聖隷三方原病院で、当時の愛知県がんセンター故赤崎兼義初代研究所長に出会ったことがきっかけです。その先生は、病理診断を行うために、毎月のように聖隷三方原病院に来られていたのですが、新人だった私は先生の診療記録補助をしており、少しずつ病理学の魅力に取りつかれていったのです。そして、外科研修が終わる頃には「病理学を学びたい」という思いが強くなり、先生にお願いをして、2年間の期限つきで、愛知県がんセンターに勤務し、病理学を学ばせていただくことになりました。もちろんその時は、2年間学んだ後は、本格的に地域医療に取り組むつもりでした。しかし、2年目の研修が終わる頃、当時の同研究所富永祐民疫学部長から、疫学部の研究員に誘われたのです。結局そこから定年退職まで、疫学研究に没頭してしまいましたね。
疫学研究を始めてから退職されるまでの間に、どのような研究を行ってこられましたか?

代表的なものとしては2つあります。1つは愛知県がんセンターという病院を背景にした大規模ながんの病院疫学研究です。これは、すべての来院患者に対し、生活習慣に関する調査を行い、がんの発症や進行との関係を調べる研究で、2013年に定年退職するまでの25年間に約13万人分のデータベースを残すことができました。そして2つ目はATL(成人T細胞白血病)に関する疫学研究。こちらは、ATLの発生因子や感染経路を調べる研究で、最初は長崎県の五島列島から対馬に始まり、その後東南アジアや中国での調査を経て、最終的には中南米諸国や極北地域に至るまで大規模な国際研究にまで発展しました。
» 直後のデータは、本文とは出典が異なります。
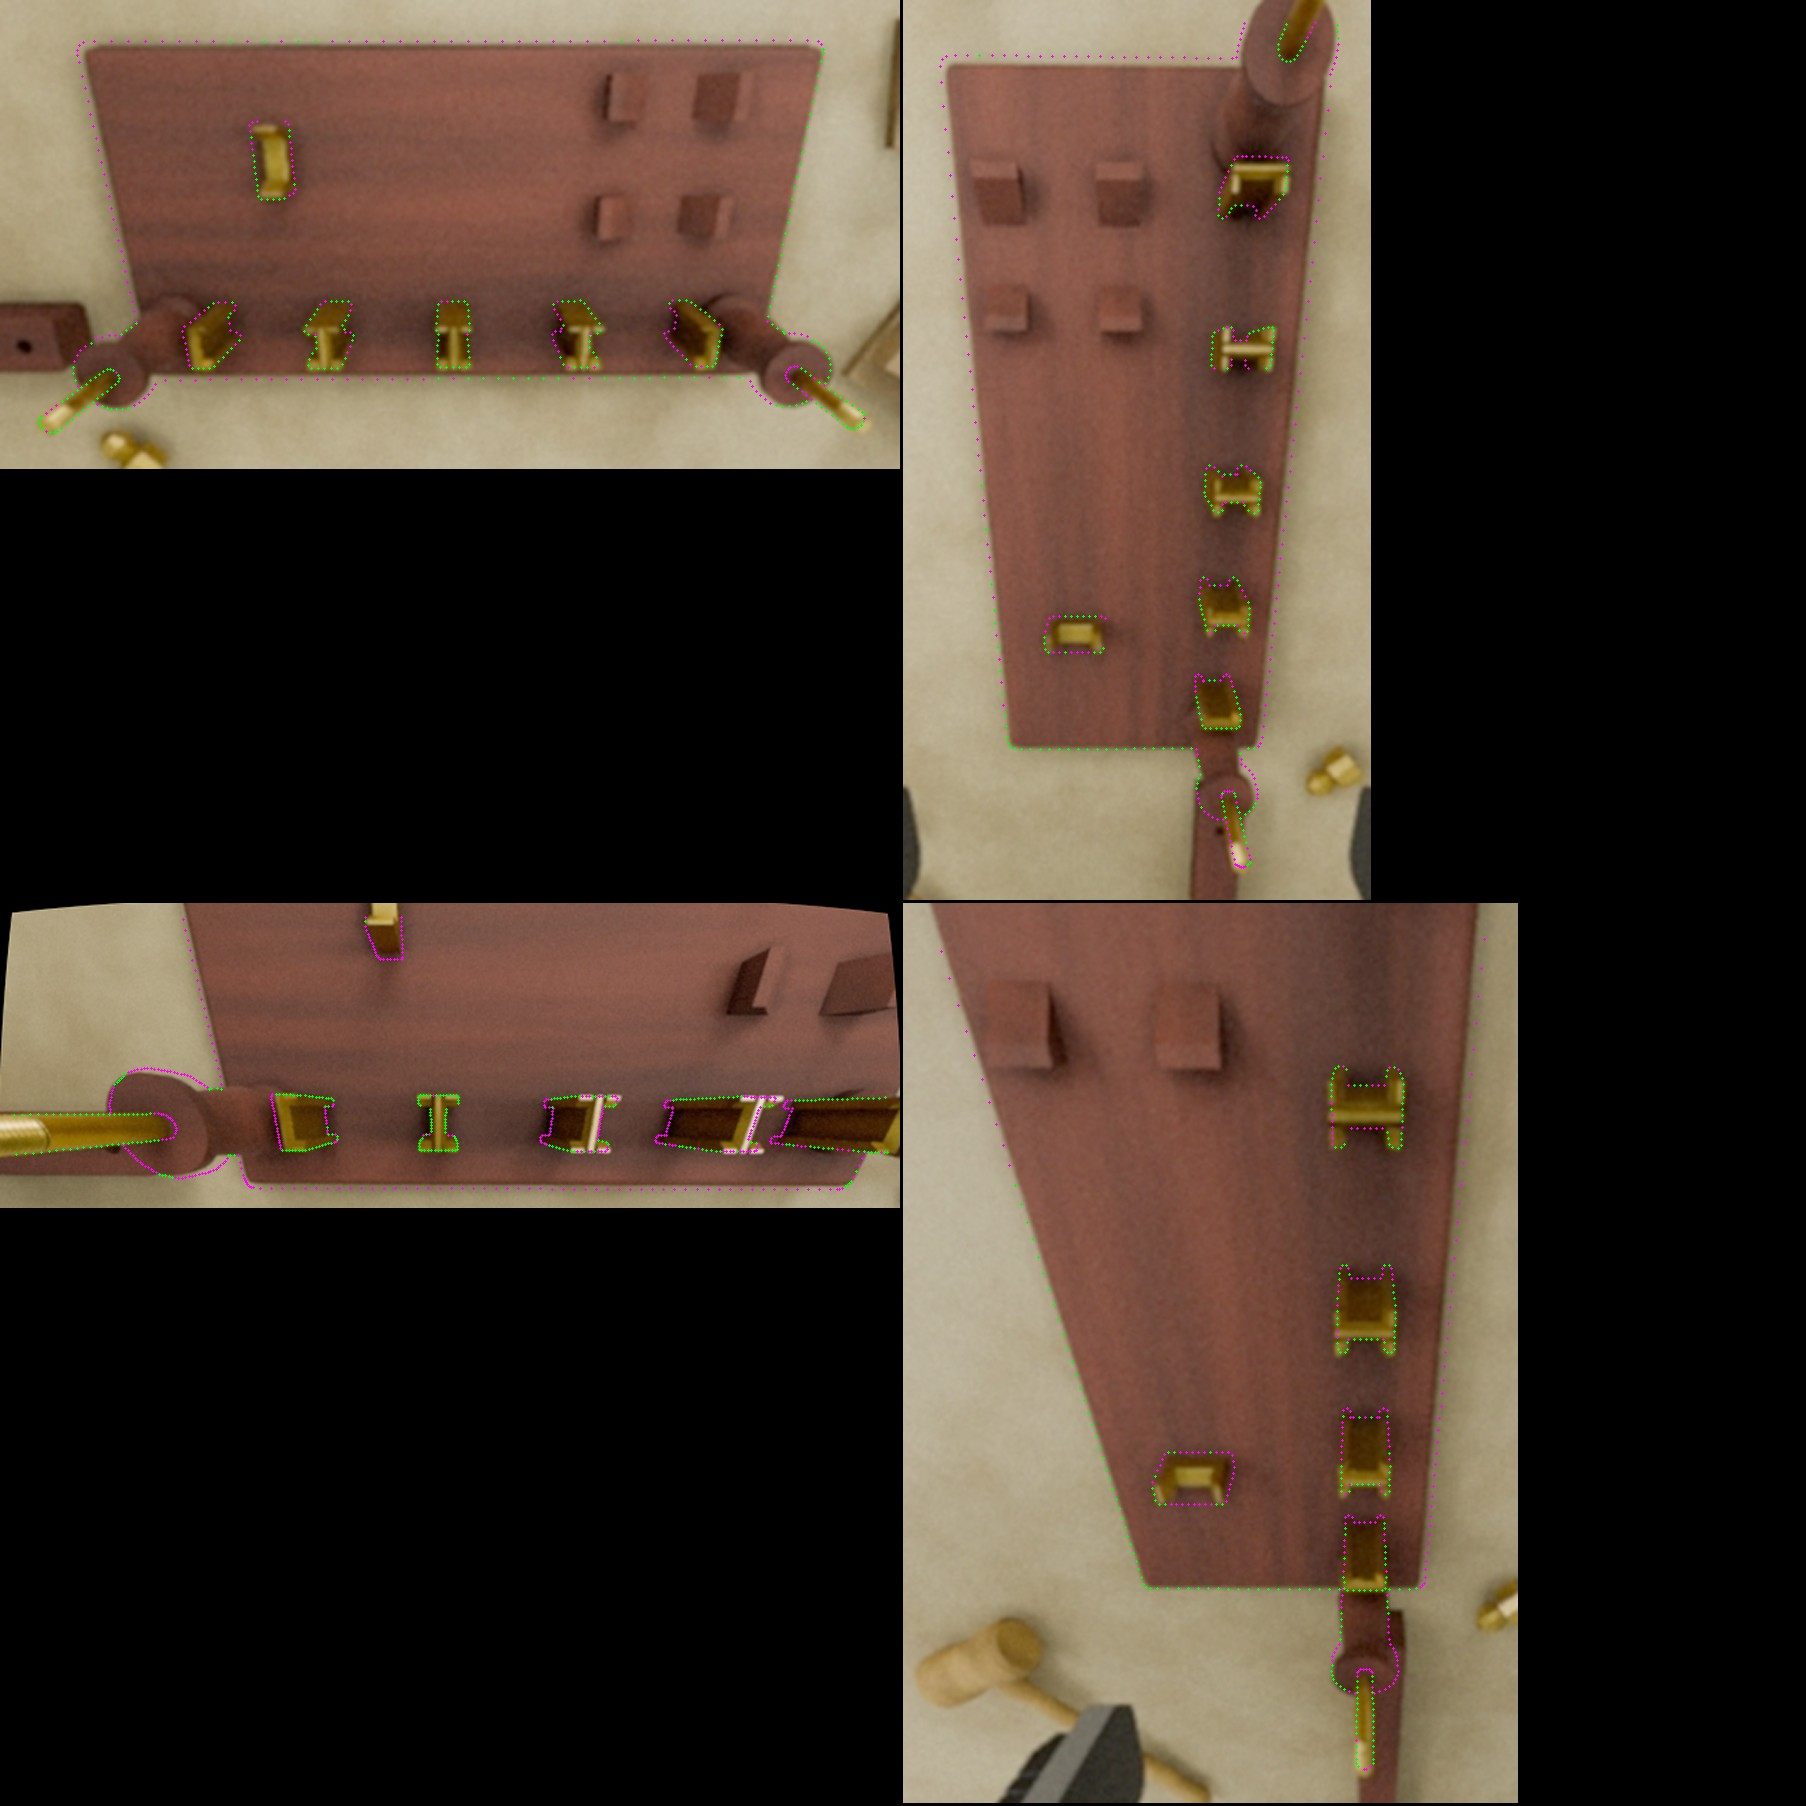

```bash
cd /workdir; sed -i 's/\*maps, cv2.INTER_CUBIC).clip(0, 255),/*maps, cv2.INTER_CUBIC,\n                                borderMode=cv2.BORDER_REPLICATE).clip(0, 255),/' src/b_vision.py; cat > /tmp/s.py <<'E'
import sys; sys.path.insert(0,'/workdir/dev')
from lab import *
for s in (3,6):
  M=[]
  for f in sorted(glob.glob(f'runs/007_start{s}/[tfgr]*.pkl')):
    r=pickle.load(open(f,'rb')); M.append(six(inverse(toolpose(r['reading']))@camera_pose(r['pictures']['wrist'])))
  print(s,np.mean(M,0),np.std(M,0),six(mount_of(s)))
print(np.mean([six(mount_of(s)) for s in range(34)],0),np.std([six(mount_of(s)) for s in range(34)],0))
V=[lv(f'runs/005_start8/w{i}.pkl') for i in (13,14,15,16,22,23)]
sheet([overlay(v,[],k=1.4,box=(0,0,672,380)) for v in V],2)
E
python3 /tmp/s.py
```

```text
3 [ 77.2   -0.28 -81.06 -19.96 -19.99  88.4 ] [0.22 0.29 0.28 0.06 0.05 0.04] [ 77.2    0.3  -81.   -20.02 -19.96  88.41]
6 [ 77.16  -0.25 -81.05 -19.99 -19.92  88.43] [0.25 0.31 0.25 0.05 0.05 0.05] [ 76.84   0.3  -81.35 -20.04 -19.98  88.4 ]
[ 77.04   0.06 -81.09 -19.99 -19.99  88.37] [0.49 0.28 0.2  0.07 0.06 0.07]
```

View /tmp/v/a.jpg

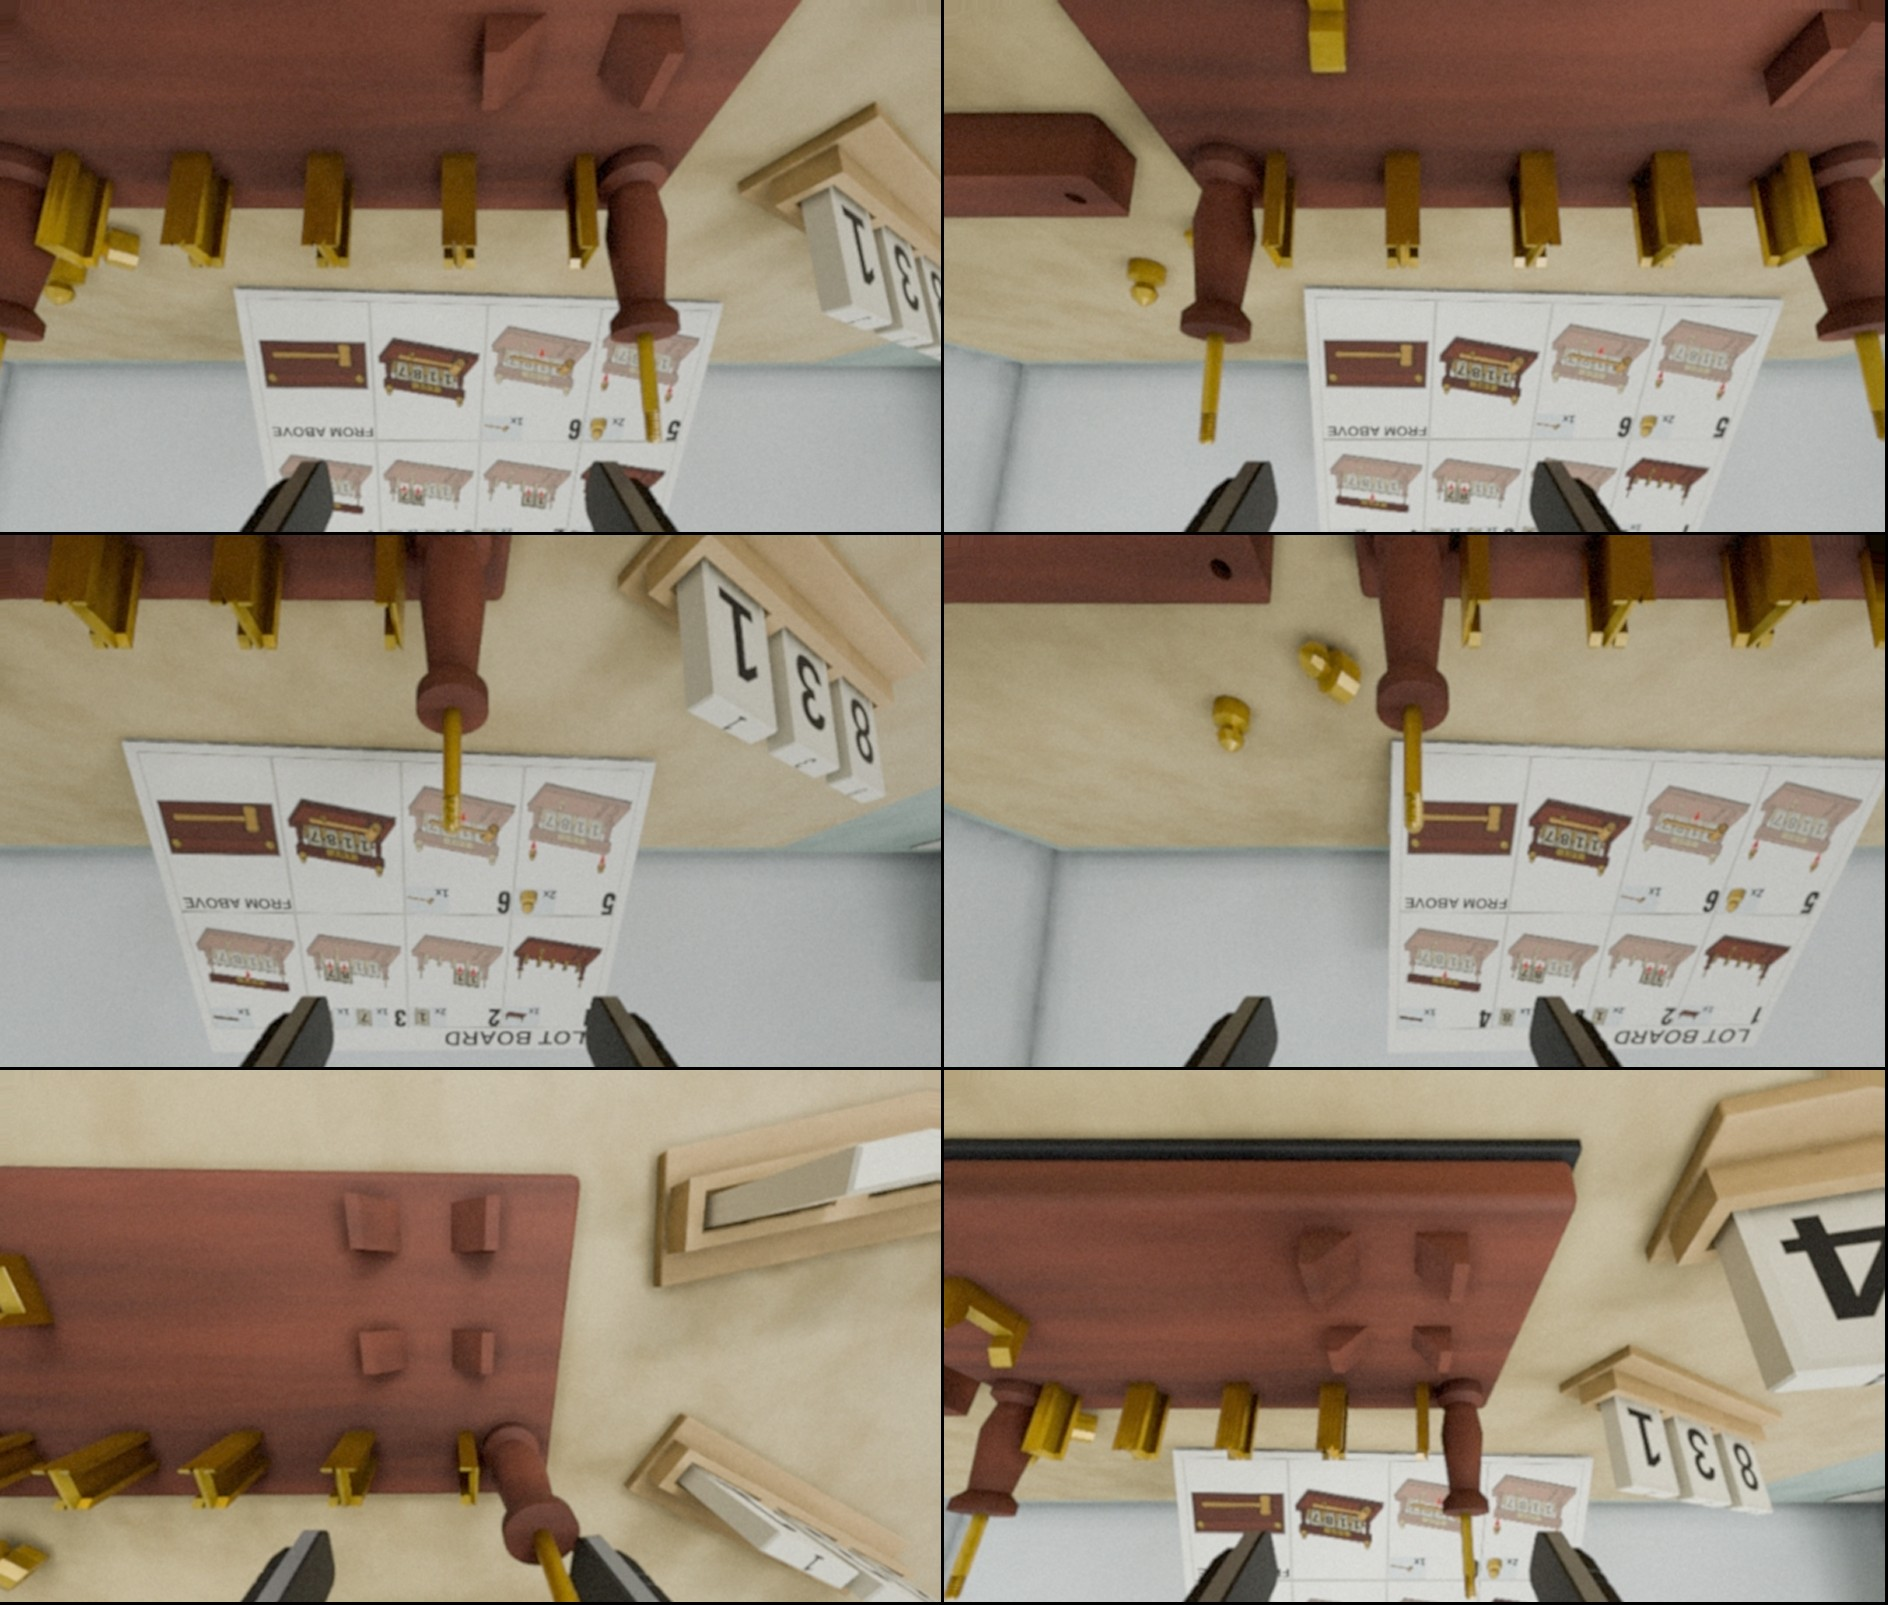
ただし、定年までずっと研究だけを行えたかというとそうでもなく、ある程度キャリアを積んだ後は、研究所長といった管理的な仕事や、研究費に関する文部科学省の仕事、国際的な研究機関や学会の立ち上げなど、研究以外の仕事が中心になりましたね。
培った経験を生かし地域を健康にしたい
こちらの法人に赴任されたきっかけについても伺います。

愛知県がんセンターを退職後は、三重大学の当時の学長に病院長顧問、客員教授として迎えていただき、勤務することになりました。その当時の三重大学病院の病院長から高茶屋クリニックを紹介され、当法人の山田俊郎理事長のお世話になることになりました。研究の道に進むときもそうですが、今こうして念願だった地域医療に携われているのも、すべて偶然の出会いの積み重ねです。本当に私は運が良いと思いますね。
今後のビジョンについてお聞かせください。
私は地域医療を志していた矢先にがん研究の世界に身を置いてきましたが、疫学研究の経験は予防医療を行う上でとても役立っていますし、キャリアの中で育んだ全国的な人脈やネットワークによって、病気の方を適切な医療機関につなぐこともできます。今後も、こうした自分の経験を生かしながら、もっと地域を健康に元気にしていきたいですね。また、皆さんの健康を支えるには、私自身が元気であることが一番大切です。今でも4日勤務のうち2日は、家からクリニックまで、8キロの山道を歩いて通っていますし、趣味である詩吟もずっと続けています。これからも、高齢者の一人として、皆さんの範となれるような生き様を実践していきたいと思います。
最後に、読者へのメッセージをお願いします。

私から皆さんにお伝えしたいことは、医師は病気に対し治療を行いますが、多くの場合それは自己治癒力のお手伝いに過ぎません。いくら医師が治療を行っても、治癒力や免疫力を低下させている生活習慣を改善しなければ、根本的な解決にはならないのです。皆さんには、ぜひとも適切な生活習慣を身につけて健康増進に努めていただければと思います。さらに、体調が悪くなった時はできるだけ早くかかりつけの医師に相談し、がんを含む生活習慣病などの診断・治療が手遅れにならないように対応していただきたいのです。